Para além do release da BioViva, Parrish também se antecipou e lançou ela mesma um artigo chamado A Tale of Do-It-Yourself Gene Therapy, no Reddit. Dentre as perguntas feitas, uma das principais tinha a ver com o preço a ser pago por esse tipo de tratamento, o que pode ser um problema divisor de águas entre aqueles que poderão viver indefinidamente e aqueles que continuarão morrendo de doenças infecciosas apesar de já existirem tratamentos.
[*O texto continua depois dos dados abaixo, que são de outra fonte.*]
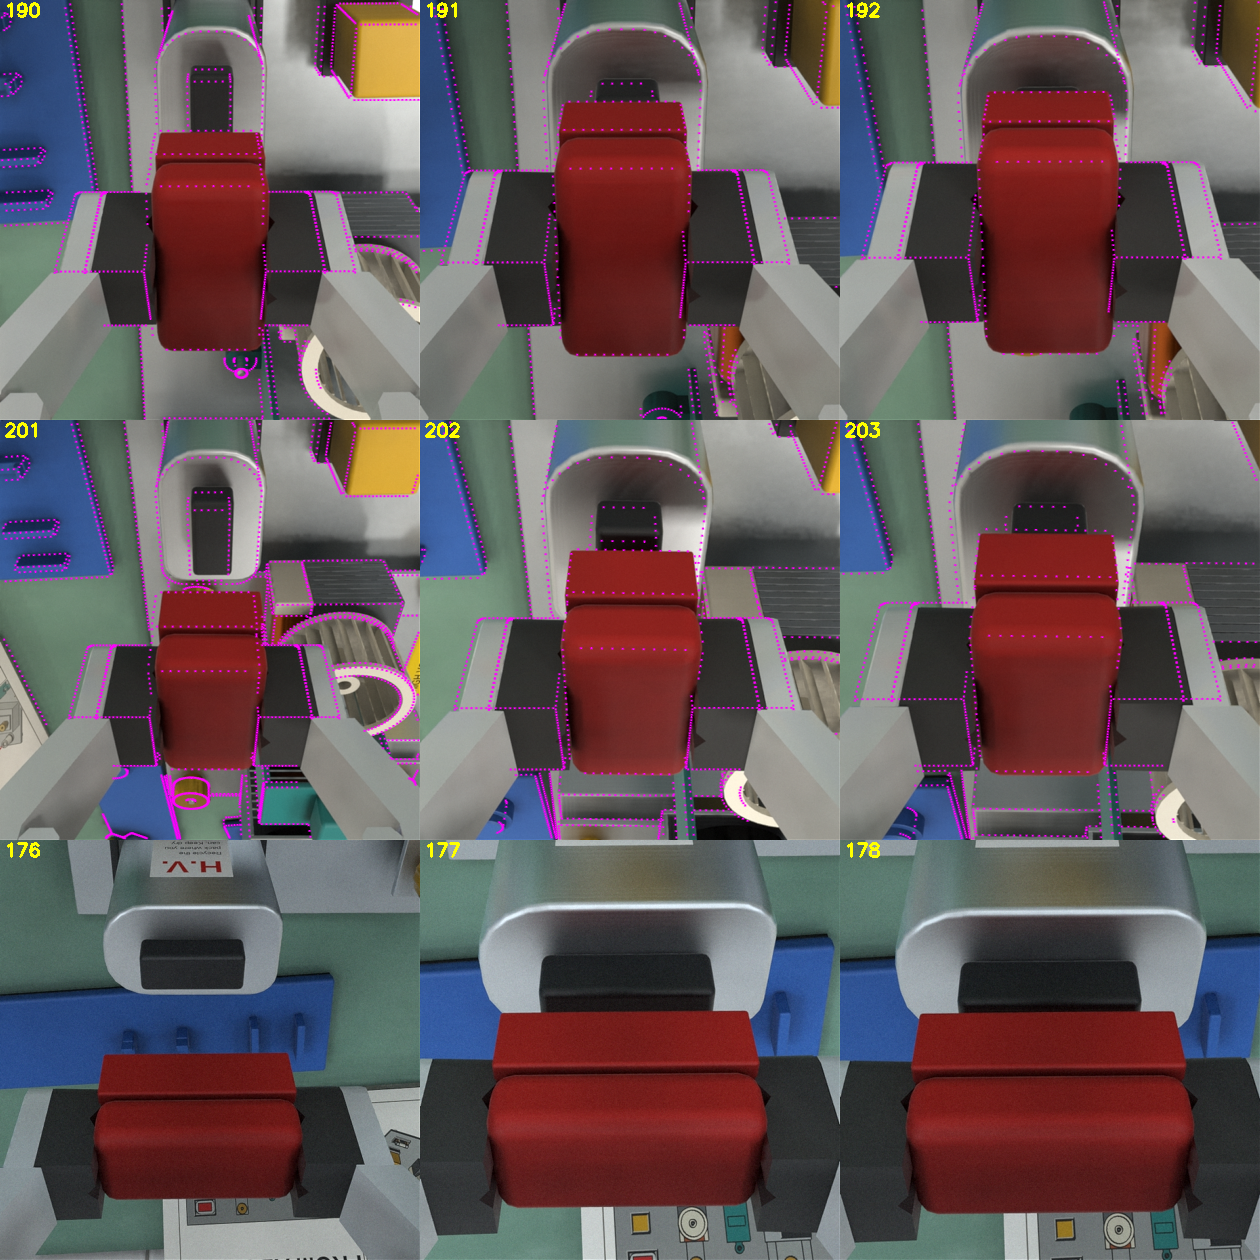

A resposta de Parrish foi protocolar: do mesmo modo que um super computador custava $8 milhões nos anos 1960 e hoje temos um poder de processamento muito maior em nossos celulares do que no foguete que levou o homem à lua.
Apesar disso, os resultados da terapia à qual Parrish se submeteu não eram realmente conclusivos quanto à efetividade do tratamento. Ela não desenvolveu câncer, mas também não voltou a ter 25 ou demonstrou resultados impressionantes em termos de seus triglicérides ou massa muscular. No entanto, em 2016, a BioViva publicou um novo release no qual declarava que o tratamento havia sido bem sucedido, uma vez que, comparativamente, os telômeros de seus leucócitos haviam crescido em 9%, o que significaria, de acordo com o relatório, uma reversão de 20 anos de envelhecimento. No entanto, nenhum estudo realmente científico foi publicado junto ao release.
Agora, porém, a BioViva está seguindo um novo caminho: bioinformática. A ideia é começar a usar inteligência artificial e aprendizagem de máquina para desenvolver novas terapias genéticas, uma tendência que tem crescido entre pesquisadores e mesmo no âmbito médico, no que diz respeito ao diagnóstico de doenças. De qualquer forma, segue-se a crença de que a telomerase e a possibilidade de aumentar o comprimento dos telômeros das células sanguíneas seja uma possível abordagem de prolongamento da vida. Pelo menos, é nisso que Andrews ainda tem se focado em sua nova parceria com a Libella Gene Therapeutics.